Sometimes I stand at mixers in Washington, DC and listen to people introduce themselves. It’s the most fascinating experience. All these walking, talking business cards. And their business is good and strong and brave most of the time. And very interesting.

But it also feels very big. Like it could just easily walk over the women I hear in the room not talking. There was this one woman one time and her not talking was so loud I could hear it over all the words being said around her by the business card people.

So, I asked her – right there in front of all the big, loud, business cards, I asked her what she does.

And she look down and away and laughed and then said something like, “Oh you know, I stay home with the kids.”

And the husbands all around her, they were ready to go right on talking. But I remembered to grab that moment. I remembered how she feels because I’ve had business cards and I’ve stayed home and I know how sometimes one can feel more important than the other. Depending, I guess, which side of the argument you’re on.

But I’m not here to argue today.

I’m just here to step into the silences when I hear other women laughing at themselves – at the thing they feel the most called to do.

And a couple years ago it was this mom who looked at her feet as she described herself. Like what she does is somehow less important than what everyone else in the room does.


And everyone else was ready to keep right on talking about the headlines of their day, but there was a sacred second I stole. I stole that quiet moment in the conversation to look over at that woman’s husband and tell him that the hardest job I’ve ever had is not as a corporate attorney, not as a legal specialist working on anti-trafficking, not as a teacher at a small community college.

The hardest job I’ve ever had has been raising tiny humans. Period.

Maybe this is not your experience. Maybe you don’t like hearing motherhood described as a “job.” But it sure is work. And it’s the hardest, holiest, most formative work I’ve ever done. And am still doing.

And sometimes just saying that out loud around another mom is like reminding them – right there in public with all the suits and titles and business cards – that you see them.

You SEE them.

You see their work and their worry and their two am shifts that ache in bones and heart places we didn’t know we had.
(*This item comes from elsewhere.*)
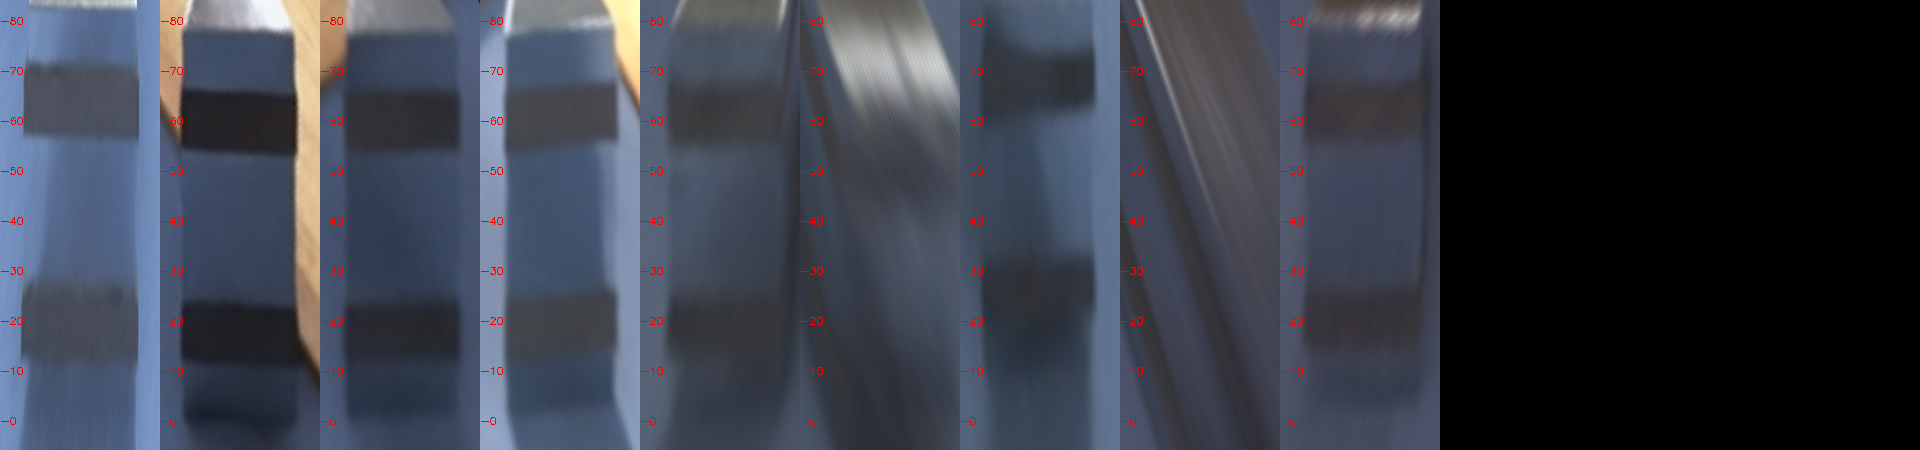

Sometimes, simply being willing to see another woman at her most vulnerable and recognize it and relate to it is enough to give her the goods to go back to that hard, hard work she’s doing. The work where you don’t get a business card or a year end review, bonus, or pay raise. That work that feels both meaningless and utterly sacred on the same day.

That work that you’re both qualified and ridiculously ill-equipped, ill-prepared, and terrified to do.

We need to be seen.

We need to see each other.

The mom in the grocery line with the wailing kids and the exhausted look on her face – see her today. And let her know she’s doing alright.

The mom who is late to school to pick up her kid; who looks flustered and embarrassed and distracted. See her today. Wave. Forget to make her feel bad about herself.

The working mom who juggles daycare drops offs and car pool line. See her. Get over wanting to make her feel guilty. Offer to help her because there are days she’s stuck in traffic and desperate to make it back in time before the school starts charging her hostage amounts every minute she’s late. Let her tell you about her day without judging her.

The stay home mom who has sacrificed to live out this choice. See her.  See her as a whole person who has dreams that walk and talk around her living room, but maybe also dreams that she so badly wants to spill out of her journal and share with someone else. She’s allowed to love staying home as well as be frustrated by it – sometimes on the same day.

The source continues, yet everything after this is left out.